De officier van justitie heeft in de tenlastelegging gekozen voor de onder d. genoemde manier van beledigen. Verdachte zou het slachtoffer ‘in het openbaar bij afbeelding’ beledigd hebben. Volgens de Hoge Raad dient onder het doen van uitlatingen ‘in het openbaar’ in de zin van artikel 266 Sr te worden verstaan dat de uitlatingen zijn gedaan onder zodanige omstandigheden of op zodanige wijze dat zij in beginsel door anderen dan degene tegenover wie zij zijn gedaan zouden kunnen worden gehoord (HR 29 juni 2010, LJN BL9108). De uitspraak van de Hoge Raad had betrekking op ‘in het openbaar mondeling’ gedane uitlatingen (iemand had iets gezegd). Naar het oordeel van de politierechter dient bij beantwoording van de vraag of verdachte, zoals is tenlastegelegd, in het openbaar heeft beledigd door een filmpje (afbeelding) te verspreiden, dezelfde uitleg aan in het openbaar gegeven te worden. In dat licht kan het versturen van één ‘WhatsApp’ naar één persoon, met de opdracht dit niet verder te sturen, niet gelden als in het openbaar gedaan. Evenmin kan bewezen worden dat verdachte, zoals ook is tenlastegelegd, heeft beledigd door via de ‘social media’ het filmpje naar derden te sturen. Hij heeft het filmpje immers naar slechts één persoon, anders dan het slachtoffer, verstuurd. Wanneer verdachte het had verstuurd naar een grotere groep personen, of het direct op internet had geplaatst, zou het oordeel van de politierechter op dit onderdeel anders hebben kunnen luiden.
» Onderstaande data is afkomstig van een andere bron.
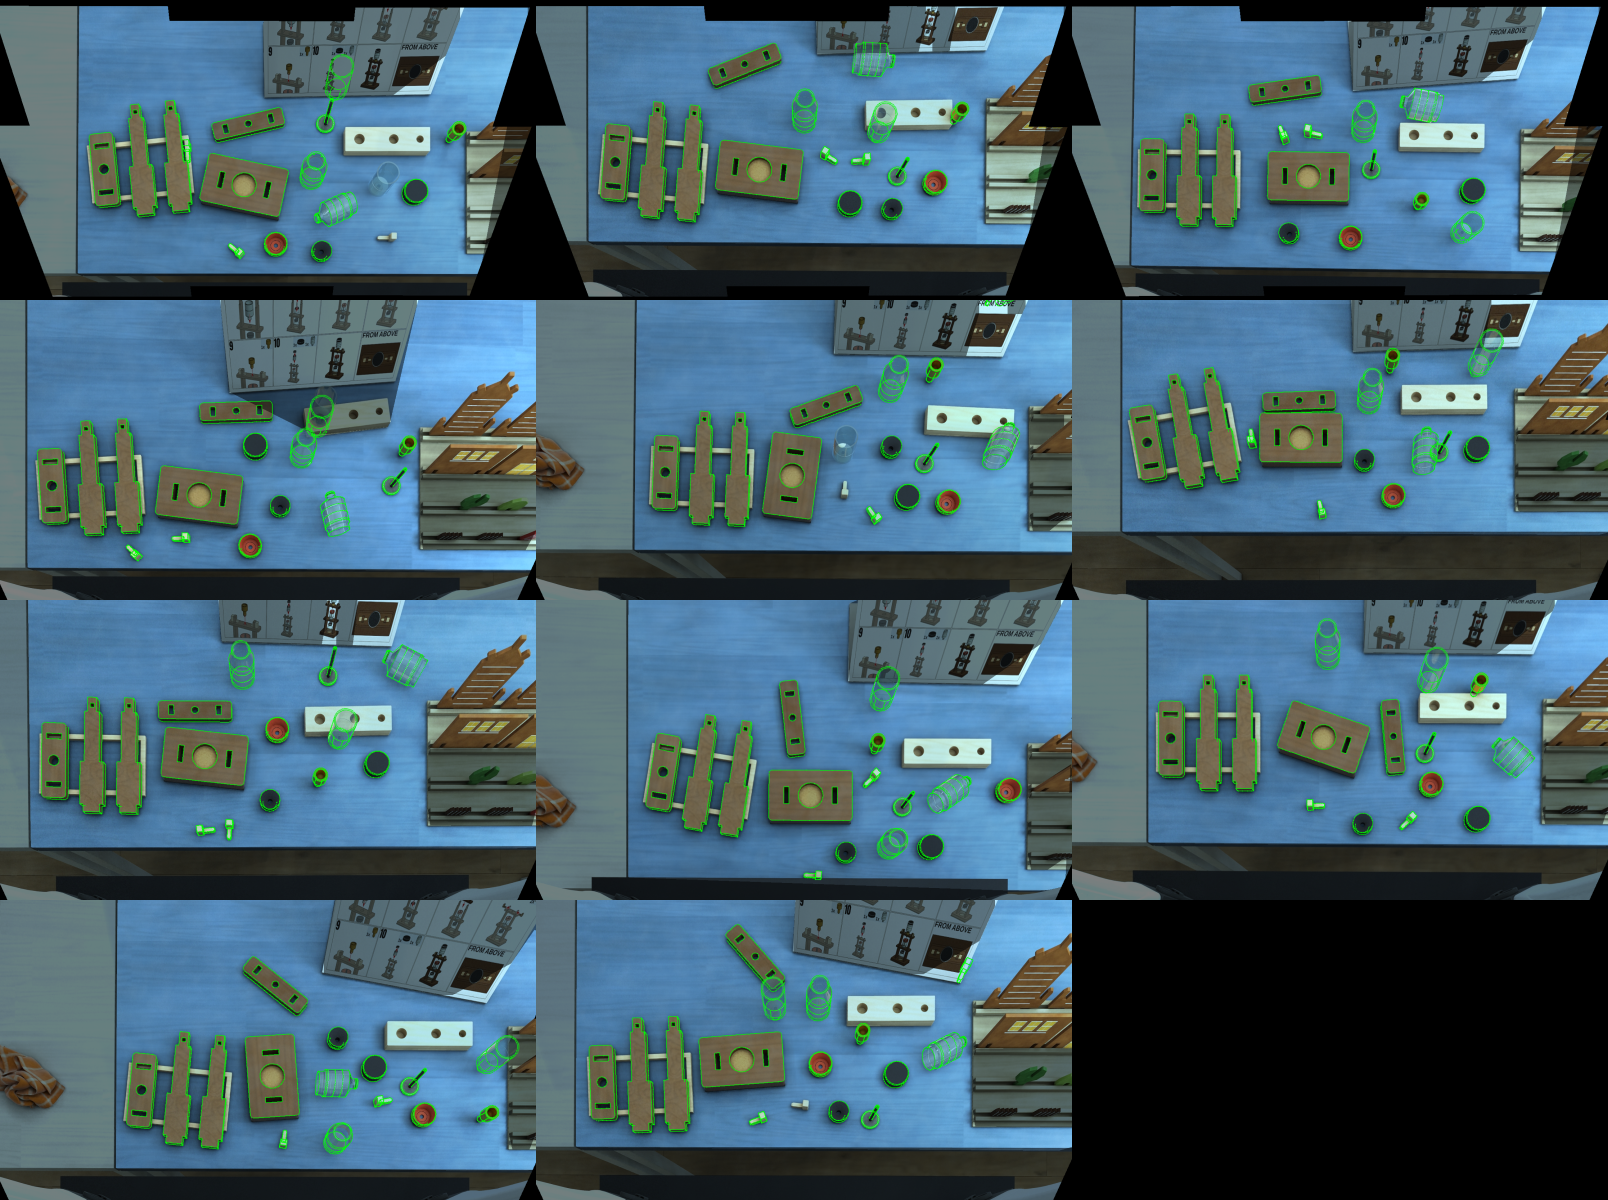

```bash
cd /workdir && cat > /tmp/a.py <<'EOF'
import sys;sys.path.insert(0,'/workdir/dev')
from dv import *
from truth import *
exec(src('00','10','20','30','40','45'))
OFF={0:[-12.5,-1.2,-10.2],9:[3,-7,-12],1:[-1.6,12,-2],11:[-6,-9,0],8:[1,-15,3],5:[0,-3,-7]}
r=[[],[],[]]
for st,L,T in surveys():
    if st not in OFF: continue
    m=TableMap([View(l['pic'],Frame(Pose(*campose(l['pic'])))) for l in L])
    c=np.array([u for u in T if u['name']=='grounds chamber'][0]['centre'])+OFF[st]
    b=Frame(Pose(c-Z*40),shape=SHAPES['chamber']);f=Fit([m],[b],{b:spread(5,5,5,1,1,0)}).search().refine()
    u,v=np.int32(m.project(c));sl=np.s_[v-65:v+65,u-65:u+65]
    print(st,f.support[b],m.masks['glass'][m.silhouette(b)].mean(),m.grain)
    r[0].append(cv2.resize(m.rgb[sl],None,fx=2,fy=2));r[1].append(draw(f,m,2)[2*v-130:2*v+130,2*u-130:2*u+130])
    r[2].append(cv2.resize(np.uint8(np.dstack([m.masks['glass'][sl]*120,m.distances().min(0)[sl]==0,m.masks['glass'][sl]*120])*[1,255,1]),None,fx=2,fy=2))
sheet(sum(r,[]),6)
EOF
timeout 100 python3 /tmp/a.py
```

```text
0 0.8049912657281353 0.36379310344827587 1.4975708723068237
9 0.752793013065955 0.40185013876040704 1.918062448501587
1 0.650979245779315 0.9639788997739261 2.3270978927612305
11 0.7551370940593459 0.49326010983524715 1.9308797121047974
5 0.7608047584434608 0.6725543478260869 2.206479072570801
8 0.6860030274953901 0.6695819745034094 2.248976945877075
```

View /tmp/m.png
Ook hier geldt dat de bespreking van de overige onderdelen van de tenlastelegging achterwege kan blijven.
5.4
De conclusie
Samenvattend overweegt de politierechter het volgende. Verdachte heeft een filmpje met beelden van seksuele handelingen van het slachtoffer naar één andere persoon gestuurd. Daarna is het filmpje onder verschillende personen en in brede kring verspreid. Dat haar door dit alles leed is aangedaan, is duidelijk. De vraag is echter of dit verdachte strafrechtelijk te verwijten is op basis van wat hem in deze zaak wordt tenlastegelegd. Naar het oordeel van de politierechter is dat niet het geval. Verdachte heeft het filmpje maar aan één persoon gestuurd met de bedoeling dat het niet verder zou worden verspreid. De politierechter acht daarom niet bewezen wat aan de verdachte primair en subsidiair is tenlastegelegd, zodat zij hem daarvan zal vrijspreken.
6. De schade van benadeelden
[slachtoffer], wonende te [plaats] aan de [adres], heeft zich voorafgaand aan het onderzoek op de zitting, op de wettelijk voorgeschreven wijze als benadeelde partij gevoegd in dit strafproces en vordert veroordeling van de verdachte tot betaling van € 2.025,48, vermeerderd met de wettelijke rente vanaf het moment waarop het strafbare feit is gepleegd. Ook heeft de benadeelde partij gevraagd een schadevergoedingsmaatregel op te leggen.
Nu de verdachte van het ten laste gelegde wordt vrijgesproken, dient de benadeelde partij niet-ontvankelijk te worden verklaard in de vordering.
Door of namens de verdachte is niet gesteld dat deze met het oog op de verdediging tegen de vordering tot schadevergoeding van de benadeelde partij kosten heeft gemaakt. Een kostenveroordeling kan daarom achterwege blijven.
7. De beslissing
De rechtbank:
vrijspraak
verklaart niet bewezen dat verdachte het primair en subsidiair tenlastegelegde heeft begaan en spreekt hem daarvan vrij;
schadevergoeding
bepaalt dat de benadeelde partij [slachtoffer], wonende te [woonplaats] aan de [adres] niet-ontvankelijk is in haar vordering en dat zij de vordering slechts bij de burgerlijke rechter kan aanbrengen.
Dit vonnis is gewezen door mr. A.M.G. Ellenbroek, politierechter, in tegenwoordigheid van mr. A. Akfidan-Turan, griffier, en is in het openbaar uitgesproken op 25 april 2013.
De griffier is niet in de gelegenheid dit vonnis mede te ondertekenen.